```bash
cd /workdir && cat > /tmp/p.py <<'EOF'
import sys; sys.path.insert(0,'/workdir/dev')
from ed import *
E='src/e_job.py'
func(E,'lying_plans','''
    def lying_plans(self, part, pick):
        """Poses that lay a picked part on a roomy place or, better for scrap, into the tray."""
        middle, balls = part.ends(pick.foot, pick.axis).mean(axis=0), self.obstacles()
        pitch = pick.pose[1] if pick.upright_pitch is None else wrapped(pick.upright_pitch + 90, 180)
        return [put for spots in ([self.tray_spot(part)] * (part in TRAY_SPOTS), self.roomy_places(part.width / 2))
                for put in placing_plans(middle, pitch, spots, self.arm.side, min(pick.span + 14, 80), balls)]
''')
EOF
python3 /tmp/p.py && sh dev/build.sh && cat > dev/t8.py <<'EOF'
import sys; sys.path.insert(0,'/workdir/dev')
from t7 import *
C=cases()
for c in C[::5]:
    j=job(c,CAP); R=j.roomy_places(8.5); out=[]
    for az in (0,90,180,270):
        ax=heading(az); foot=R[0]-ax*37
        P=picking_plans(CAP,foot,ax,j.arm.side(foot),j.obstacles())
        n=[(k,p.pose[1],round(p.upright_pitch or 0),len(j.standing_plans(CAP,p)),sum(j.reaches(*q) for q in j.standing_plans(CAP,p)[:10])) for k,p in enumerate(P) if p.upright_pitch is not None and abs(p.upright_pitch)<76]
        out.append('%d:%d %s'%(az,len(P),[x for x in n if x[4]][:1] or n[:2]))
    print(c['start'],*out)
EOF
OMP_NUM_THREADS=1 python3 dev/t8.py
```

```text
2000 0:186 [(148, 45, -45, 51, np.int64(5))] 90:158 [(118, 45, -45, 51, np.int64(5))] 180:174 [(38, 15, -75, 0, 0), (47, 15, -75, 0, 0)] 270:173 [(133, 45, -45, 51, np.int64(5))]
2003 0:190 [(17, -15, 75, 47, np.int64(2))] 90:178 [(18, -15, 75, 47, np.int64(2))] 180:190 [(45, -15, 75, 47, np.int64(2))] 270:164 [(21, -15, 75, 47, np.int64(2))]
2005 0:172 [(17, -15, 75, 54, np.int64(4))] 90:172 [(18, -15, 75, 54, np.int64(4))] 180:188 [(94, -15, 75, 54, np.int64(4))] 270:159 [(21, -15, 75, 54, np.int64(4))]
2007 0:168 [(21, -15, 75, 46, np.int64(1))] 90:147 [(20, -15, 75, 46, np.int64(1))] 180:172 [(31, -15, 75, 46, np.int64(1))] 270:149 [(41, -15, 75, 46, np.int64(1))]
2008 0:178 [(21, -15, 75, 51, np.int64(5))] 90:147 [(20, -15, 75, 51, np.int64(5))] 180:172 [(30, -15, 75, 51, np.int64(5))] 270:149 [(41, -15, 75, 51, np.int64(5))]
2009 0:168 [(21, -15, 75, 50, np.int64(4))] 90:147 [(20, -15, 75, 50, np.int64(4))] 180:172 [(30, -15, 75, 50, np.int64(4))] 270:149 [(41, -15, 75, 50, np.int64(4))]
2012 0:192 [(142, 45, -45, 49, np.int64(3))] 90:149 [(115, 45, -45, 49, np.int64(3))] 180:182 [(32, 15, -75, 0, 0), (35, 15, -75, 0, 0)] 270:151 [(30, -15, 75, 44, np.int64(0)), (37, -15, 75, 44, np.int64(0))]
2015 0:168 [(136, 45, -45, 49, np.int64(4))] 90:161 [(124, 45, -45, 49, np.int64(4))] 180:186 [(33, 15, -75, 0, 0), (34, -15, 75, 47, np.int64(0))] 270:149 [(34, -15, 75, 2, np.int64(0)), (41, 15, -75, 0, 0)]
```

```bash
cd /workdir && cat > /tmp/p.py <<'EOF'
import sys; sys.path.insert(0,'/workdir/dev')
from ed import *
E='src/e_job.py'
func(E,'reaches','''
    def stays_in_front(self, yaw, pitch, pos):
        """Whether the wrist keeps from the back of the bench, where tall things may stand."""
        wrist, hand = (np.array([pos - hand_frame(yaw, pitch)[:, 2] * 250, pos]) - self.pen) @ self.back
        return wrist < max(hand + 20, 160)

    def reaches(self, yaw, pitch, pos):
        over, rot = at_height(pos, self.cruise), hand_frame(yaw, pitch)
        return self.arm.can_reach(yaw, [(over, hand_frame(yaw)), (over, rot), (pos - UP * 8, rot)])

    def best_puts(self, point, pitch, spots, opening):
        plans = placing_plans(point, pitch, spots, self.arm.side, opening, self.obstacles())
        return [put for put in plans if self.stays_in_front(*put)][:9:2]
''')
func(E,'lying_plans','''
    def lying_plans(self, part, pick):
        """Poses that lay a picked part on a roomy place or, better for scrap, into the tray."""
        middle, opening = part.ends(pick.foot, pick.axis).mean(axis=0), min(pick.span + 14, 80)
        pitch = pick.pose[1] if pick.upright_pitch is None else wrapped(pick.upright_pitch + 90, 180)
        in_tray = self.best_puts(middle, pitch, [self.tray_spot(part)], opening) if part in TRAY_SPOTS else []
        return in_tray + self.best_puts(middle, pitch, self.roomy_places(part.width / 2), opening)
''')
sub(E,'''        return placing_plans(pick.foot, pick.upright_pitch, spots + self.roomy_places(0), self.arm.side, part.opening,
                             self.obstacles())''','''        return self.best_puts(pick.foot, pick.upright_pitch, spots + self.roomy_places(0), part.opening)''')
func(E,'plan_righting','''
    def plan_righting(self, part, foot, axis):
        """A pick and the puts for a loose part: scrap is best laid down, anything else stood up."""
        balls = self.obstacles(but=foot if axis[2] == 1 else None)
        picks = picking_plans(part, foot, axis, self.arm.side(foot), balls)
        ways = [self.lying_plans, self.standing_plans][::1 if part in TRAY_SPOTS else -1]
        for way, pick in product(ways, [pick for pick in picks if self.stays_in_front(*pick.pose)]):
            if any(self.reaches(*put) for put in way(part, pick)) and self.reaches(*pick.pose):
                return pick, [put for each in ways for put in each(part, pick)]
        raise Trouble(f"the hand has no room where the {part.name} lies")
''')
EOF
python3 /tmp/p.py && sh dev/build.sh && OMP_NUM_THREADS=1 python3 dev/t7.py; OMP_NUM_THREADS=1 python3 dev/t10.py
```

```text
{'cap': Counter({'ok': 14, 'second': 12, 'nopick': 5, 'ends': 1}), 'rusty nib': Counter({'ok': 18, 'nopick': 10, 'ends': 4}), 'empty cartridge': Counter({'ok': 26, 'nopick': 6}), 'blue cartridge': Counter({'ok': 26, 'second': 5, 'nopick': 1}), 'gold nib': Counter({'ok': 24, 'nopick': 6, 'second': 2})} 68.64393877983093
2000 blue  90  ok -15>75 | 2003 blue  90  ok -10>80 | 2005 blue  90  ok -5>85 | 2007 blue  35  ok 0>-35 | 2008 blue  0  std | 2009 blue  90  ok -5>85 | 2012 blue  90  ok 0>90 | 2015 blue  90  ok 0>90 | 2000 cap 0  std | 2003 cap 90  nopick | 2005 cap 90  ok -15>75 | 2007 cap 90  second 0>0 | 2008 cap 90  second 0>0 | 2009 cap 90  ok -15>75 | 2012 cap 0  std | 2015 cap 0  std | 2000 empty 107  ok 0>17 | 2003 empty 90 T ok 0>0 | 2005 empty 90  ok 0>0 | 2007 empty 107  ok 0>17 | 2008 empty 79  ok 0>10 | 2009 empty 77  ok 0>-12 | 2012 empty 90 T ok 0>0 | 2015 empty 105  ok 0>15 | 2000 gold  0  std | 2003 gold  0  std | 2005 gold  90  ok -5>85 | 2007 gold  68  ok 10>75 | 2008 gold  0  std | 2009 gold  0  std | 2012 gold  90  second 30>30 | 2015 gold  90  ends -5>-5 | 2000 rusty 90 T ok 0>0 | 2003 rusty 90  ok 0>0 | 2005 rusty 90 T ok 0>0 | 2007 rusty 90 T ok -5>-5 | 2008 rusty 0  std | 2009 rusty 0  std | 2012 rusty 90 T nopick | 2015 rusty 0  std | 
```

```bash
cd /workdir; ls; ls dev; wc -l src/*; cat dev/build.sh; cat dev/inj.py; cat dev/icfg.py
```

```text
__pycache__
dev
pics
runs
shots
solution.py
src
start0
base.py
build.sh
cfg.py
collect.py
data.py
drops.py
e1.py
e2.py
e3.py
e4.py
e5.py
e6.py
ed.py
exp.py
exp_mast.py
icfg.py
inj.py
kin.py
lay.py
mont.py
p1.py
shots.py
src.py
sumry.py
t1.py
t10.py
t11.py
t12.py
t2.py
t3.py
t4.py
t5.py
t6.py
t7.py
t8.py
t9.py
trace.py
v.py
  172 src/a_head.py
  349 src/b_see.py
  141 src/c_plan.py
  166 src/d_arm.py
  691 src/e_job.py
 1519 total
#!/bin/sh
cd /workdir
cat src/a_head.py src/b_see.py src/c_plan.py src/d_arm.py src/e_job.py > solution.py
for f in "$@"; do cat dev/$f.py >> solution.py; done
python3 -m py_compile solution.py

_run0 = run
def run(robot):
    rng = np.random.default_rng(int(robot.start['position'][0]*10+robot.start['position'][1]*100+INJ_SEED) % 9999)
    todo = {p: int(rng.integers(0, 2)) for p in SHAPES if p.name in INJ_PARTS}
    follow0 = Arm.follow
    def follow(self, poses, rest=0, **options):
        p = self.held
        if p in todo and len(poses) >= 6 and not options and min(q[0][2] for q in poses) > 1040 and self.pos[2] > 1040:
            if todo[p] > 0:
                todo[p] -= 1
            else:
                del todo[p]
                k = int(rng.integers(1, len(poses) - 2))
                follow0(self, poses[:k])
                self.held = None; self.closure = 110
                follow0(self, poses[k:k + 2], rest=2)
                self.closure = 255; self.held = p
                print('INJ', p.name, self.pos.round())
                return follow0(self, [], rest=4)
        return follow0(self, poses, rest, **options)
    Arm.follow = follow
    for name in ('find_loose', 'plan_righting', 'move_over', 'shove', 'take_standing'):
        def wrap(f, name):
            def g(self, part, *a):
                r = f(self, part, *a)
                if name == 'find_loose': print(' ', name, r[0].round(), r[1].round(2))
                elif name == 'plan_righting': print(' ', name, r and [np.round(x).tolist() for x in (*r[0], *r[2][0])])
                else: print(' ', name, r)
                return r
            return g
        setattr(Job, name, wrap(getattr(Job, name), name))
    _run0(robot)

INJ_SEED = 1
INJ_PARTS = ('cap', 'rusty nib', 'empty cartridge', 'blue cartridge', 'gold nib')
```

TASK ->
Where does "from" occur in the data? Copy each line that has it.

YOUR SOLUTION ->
from ed import *
from t7 import *
from ed import *
        """Whether the wrist keeps from the back of the bench, where tall things may stand."""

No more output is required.